Darren 🥚 Profile picture
Feb 4 13 tweets 4 min read
1/ A Wandering Mind is an Unhappy Mind (Killingsworth, Gilbert)

"A human mind is a wandering mind; a wandering mind is an unhappy mind. The ability to think about what is not presently happening is a cognitive achievement that comes at an emotional cost."
wjh-www.harvard.edu/~dtg/KILLINGSW…
2/ " “Stimulus-independent thought” or “mind wandering” appears to be the brain’s default mode and allows people to learn, reason, and plan.

"Unfortunately, collecting real-time reports as people go about their daily lives is cumbersome and expensive.
3/ "Such experience sampling has rarely been used to investigate the relationship between mind wandering and happiness and has always been limited to very small samples.

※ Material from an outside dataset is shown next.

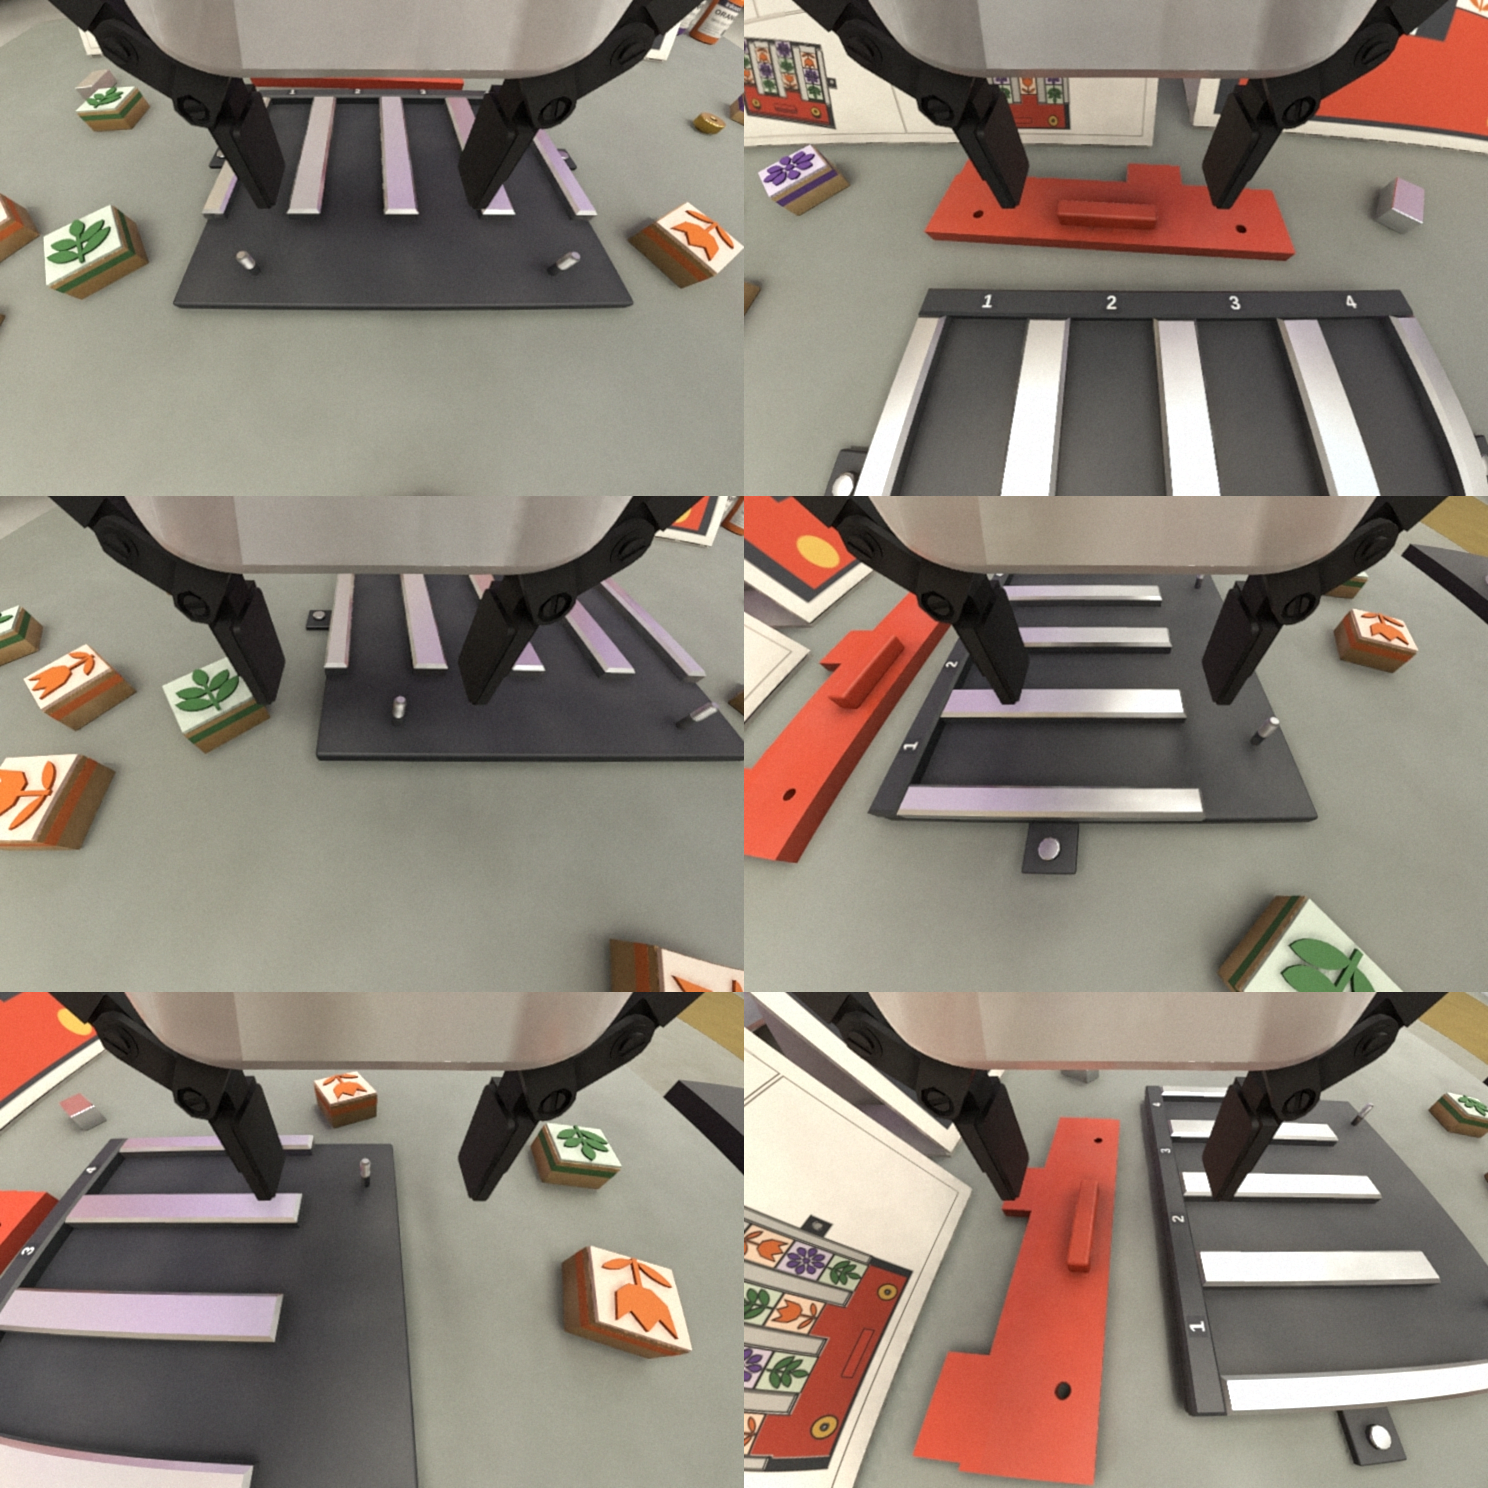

"We solved this problem by developing aWeb application for the iPhone that contacts people at random moments.
4/ "Our database currently contains nearly a quarter of a million samples from about 5000 people from 83 different countries who range in age from 18 to 88 and who collectively represent every one of 86 major occupational categories.
5/ "The question 'How are you feeling right now? was answered on a scale from very bad (0) to very good (100).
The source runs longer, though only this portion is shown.